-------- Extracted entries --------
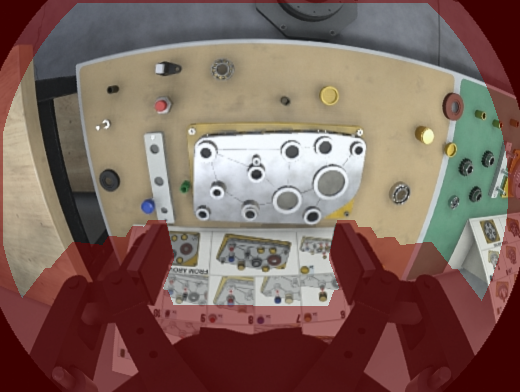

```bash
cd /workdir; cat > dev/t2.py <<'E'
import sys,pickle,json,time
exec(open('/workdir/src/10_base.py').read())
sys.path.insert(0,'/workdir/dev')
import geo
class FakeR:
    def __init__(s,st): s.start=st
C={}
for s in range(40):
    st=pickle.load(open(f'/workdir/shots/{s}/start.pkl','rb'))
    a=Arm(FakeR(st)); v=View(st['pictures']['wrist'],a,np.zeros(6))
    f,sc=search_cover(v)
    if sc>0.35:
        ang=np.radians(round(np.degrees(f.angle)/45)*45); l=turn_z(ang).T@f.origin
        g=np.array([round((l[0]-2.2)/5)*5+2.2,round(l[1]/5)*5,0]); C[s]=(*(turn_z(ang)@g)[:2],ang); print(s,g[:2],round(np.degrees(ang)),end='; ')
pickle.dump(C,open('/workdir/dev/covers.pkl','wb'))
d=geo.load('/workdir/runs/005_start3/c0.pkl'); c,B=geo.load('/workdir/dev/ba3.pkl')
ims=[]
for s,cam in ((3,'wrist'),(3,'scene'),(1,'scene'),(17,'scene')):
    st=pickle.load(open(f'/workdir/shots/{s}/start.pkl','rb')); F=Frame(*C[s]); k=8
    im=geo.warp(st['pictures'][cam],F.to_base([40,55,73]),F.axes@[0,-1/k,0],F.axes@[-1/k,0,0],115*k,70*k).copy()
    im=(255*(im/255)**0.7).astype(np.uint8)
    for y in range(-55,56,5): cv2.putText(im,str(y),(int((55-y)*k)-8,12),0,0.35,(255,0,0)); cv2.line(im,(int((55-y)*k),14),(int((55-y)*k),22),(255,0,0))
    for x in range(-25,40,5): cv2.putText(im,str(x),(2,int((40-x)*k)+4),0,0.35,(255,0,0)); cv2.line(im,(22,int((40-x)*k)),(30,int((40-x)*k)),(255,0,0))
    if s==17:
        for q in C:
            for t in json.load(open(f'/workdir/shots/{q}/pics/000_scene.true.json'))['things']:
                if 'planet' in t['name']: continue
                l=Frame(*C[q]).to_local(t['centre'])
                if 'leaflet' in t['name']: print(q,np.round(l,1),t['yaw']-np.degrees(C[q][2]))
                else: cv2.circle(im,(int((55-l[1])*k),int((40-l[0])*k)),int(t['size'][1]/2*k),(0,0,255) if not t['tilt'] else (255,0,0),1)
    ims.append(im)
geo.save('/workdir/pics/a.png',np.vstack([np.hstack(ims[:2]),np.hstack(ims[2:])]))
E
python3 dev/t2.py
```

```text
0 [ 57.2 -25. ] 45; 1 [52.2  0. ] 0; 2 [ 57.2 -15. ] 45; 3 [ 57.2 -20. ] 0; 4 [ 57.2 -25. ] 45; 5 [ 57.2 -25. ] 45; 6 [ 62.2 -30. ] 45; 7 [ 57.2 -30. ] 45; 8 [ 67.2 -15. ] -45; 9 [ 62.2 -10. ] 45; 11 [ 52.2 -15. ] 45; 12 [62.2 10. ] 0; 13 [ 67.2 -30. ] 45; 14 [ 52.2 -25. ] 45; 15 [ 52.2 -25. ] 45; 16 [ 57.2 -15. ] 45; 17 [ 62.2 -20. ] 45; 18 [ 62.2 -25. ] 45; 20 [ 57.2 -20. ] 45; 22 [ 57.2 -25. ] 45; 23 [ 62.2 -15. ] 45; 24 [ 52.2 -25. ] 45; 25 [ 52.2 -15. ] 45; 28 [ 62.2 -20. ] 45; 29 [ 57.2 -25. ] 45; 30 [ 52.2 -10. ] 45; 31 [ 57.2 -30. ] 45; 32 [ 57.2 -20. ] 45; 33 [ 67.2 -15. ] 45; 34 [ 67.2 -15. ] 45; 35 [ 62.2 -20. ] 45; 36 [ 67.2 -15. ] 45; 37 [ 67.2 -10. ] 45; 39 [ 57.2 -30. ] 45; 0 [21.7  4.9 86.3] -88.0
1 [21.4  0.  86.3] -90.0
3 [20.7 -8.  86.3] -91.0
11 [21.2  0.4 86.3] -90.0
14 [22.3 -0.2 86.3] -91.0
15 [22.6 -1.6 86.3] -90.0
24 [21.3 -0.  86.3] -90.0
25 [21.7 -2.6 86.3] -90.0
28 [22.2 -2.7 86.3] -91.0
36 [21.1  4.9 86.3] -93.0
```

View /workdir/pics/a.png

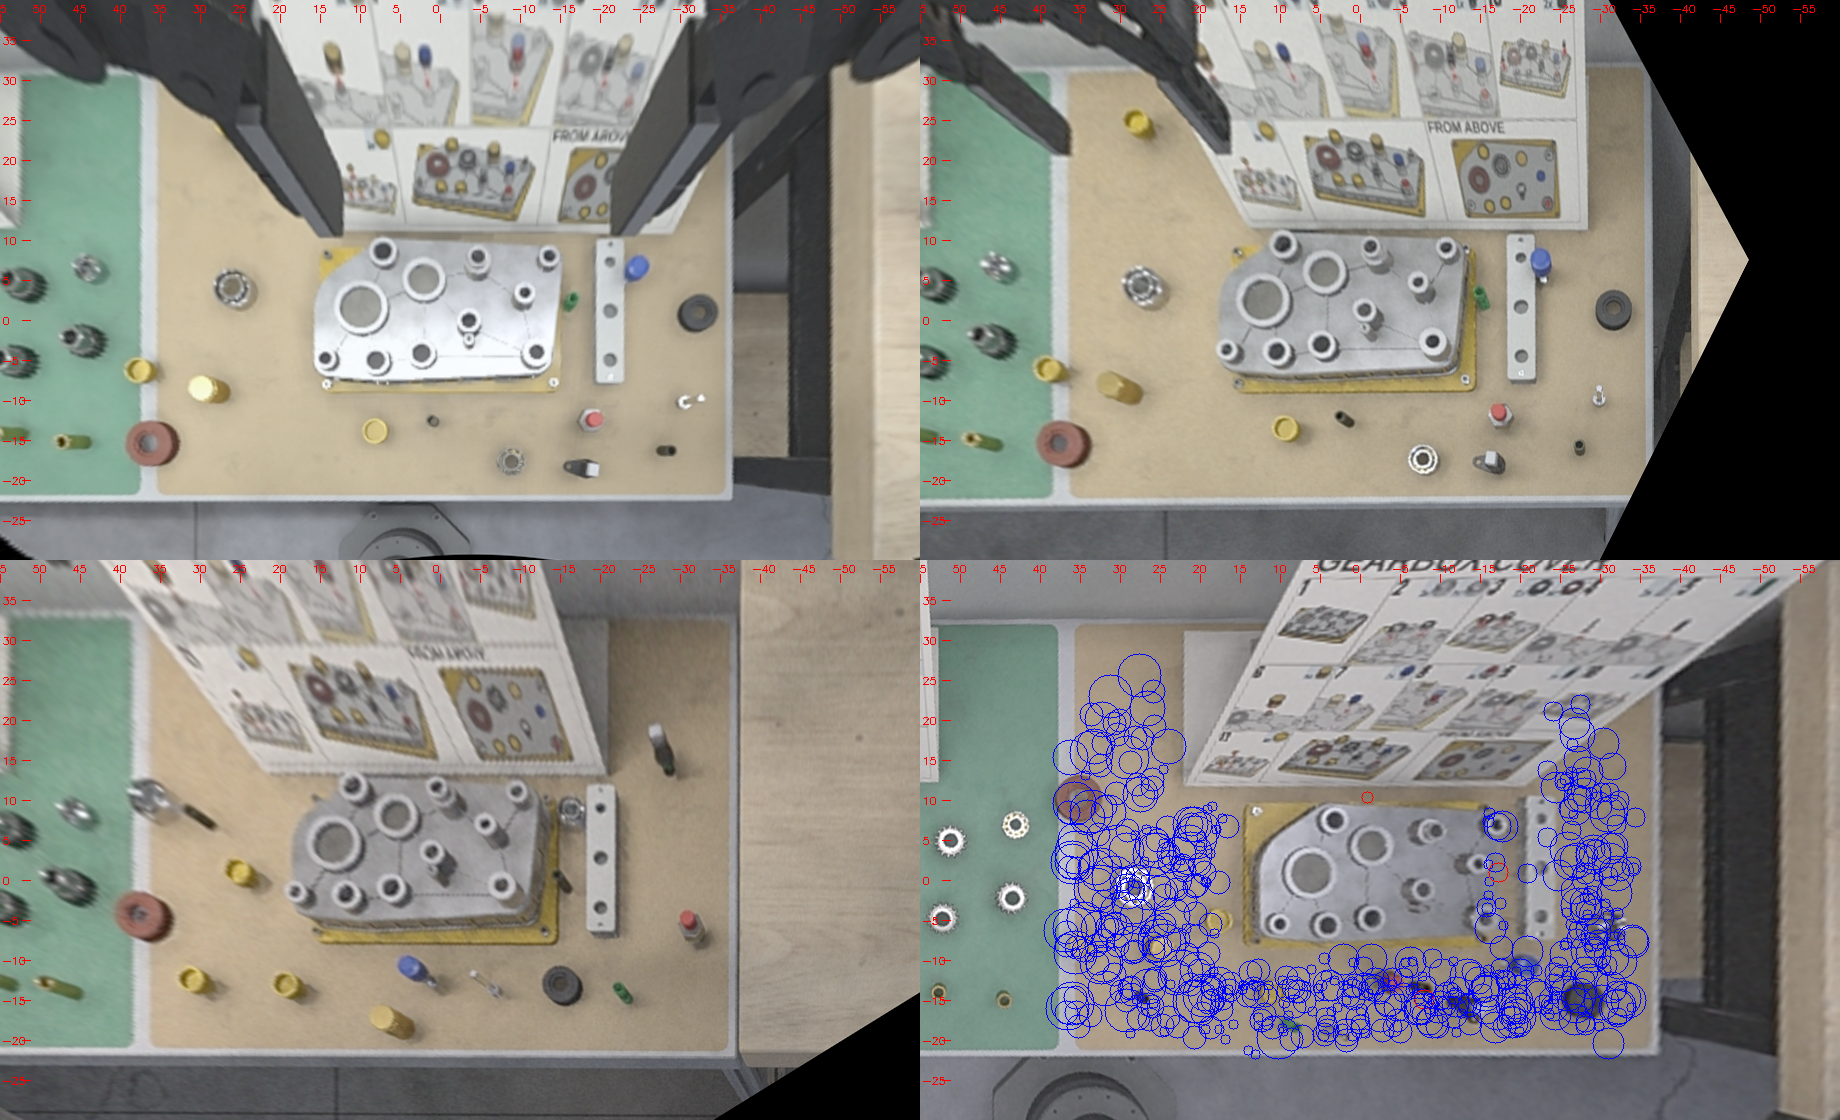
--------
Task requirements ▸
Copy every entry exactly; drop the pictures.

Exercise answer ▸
```bash
cd /workdir; cat > dev/t2.py <<'E'
import sys,pickle,json,time
exec(open('/workdir/src/10_base.py').read())
sys.path.insert(0,'/workdir/dev')
import geo
class FakeR:
    def __init__(s,st): s.start=st
C={}
for s in range(40):
    st=pickle.load(open(f'/workdir/shots/{s}/start.pkl','rb'))
    a=Arm(FakeR(st)); v=View(st['pictures']['wrist'],a,np.zeros(6))
    f,sc=search_cover(v)
    if sc>0.35:
        ang=np.radians(round(np.degrees(f.angle)/45)*45); l=turn_z(ang).T@f.origin
        g=np.array([round((l[0]-2.2)/5)*5+2.2,round(l[1]/5)*5,0]); C[s]=(*(turn_z(ang)@g)[:2],ang); print(s,g[:2],round(np.degrees(ang)),end='; ')
pickle.dump(C,open('/workdir/dev/covers.pkl','wb'))
d=geo.load('/workdir/runs/005_start3/c0.pkl'); c,B=geo.load('/workdir/dev/ba3.pkl')
ims=[]
for s,cam in ((3,'wrist'),(3,'scene'),(1,'scene'),(17,'scene')):
    st=pickle.load(open(f'/workdir/shots/{s}/start.pkl','rb')); F=Frame(*C[s]); k=8
    im=geo.warp(st['pictures'][cam],F.to_base([40,55,73]),F.axes@[0,-1/k,0],F.axes@[-1/k,0,0],115*k,70*k).copy()
    im=(255*(im/255)**0.7).astype(np.uint8)
    for y in range(-55,56,5): cv2.putText(im,str(y),(int((55-y)*k)-8,12),0,0.35,(255,0,0)); cv2.line(im,(int((55-y)*k),14),(int((55-y)*k),22),(255,0,0))
    for x in range(-25,40,5): cv2.putText(im,str(x),(2,int((40-x)*k)+4),0,0.35,(255,0,0)); cv2.line(im,(22,int((40-x)*k)),(30,int((40-x)*k)),(255,0,0))
    if s==17:
        for q in C:
            for t in json.load(open(f'/workdir/shots/{q}/pics/000_scene.true.json'))['things']:
                if 'planet' in t['name']: continue
                l=Frame(*C[q]).to_local(t['centre'])
                if 'leaflet' in t['name']: print(q,np.round(l,1),t['yaw']-np.degrees(C[q][2]))
                else: cv2.circle(im,(int((55-l[1])*k),int((40-l[0])*k)),int(t['size'][1]/2*k),(0,0,255) if not t['tilt'] else (255,0,0),1)
    ims.append(im)
geo.save('/workdir/pics/a.png',np.vstack([np.hstack(ims[:2]),np.hstack(ims[2:])]))
E
python3 dev/t2.py
```

```text
0 [ 57.2 -25. ] 45; 1 [52.2  0. ] 0; 2 [ 57.2 -15. ] 45; 3 [ 57.2 -20. ] 0; 4 [ 57.2 -25. ] 45; 5 [ 57.2 -25. ] 45; 6 [ 62.2 -30. ] 45; 7 [ 57.2 -30. ] 45; 8 [ 67.2 -15. ] -45; 9 [ 62.2 -10. ] 45; 11 [ 52.2 -15. ] 45; 12 [62.2 10. ] 0; 13 [ 67.2 -30. ] 45; 14 [ 52.2 -25. ] 45; 15 [ 52.2 -25. ] 45; 16 [ 57.2 -15. ] 45; 17 [ 62.2 -20. ] 45; 18 [ 62.2 -25. ] 45; 20 [ 57.2 -20. ] 45; 22 [ 57.2 -25. ] 45; 23 [ 62.2 -15. ] 45; 24 [ 52.2 -25. ] 45; 25 [ 52.2 -15. ] 45; 28 [ 62.2 -20. ] 45; 29 [ 57.2 -25. ] 45; 30 [ 52.2 -10. ] 45; 31 [ 57.2 -30. ] 45; 32 [ 57.2 -20. ] 45; 33 [ 67.2 -15. ] 45; 34 [ 67.2 -15. ] 45; 35 [ 62.2 -20. ] 45; 36 [ 67.2 -15. ] 45; 37 [ 67.2 -10. ] 45; 39 [ 57.2 -30. ] 45; 0 [21.7  4.9 86.3] -88.0
1 [21.4  0.  86.3] -90.0
3 [20.7 -8.  86.3] -91.0
11 [21.2  0.4 86.3] -90.0
14 [22.3 -0.2 86.3] -91.0
15 [22.6 -1.6 86.3] -90.0
24 [21.3 -0.  86.3] -90.0
25 [21.7 -2.6 86.3] -90.0
28 [22.2 -2.7 86.3] -91.0
36 [21.1  4.9 86.3] -93.0
```

View /workdir/pics/a.png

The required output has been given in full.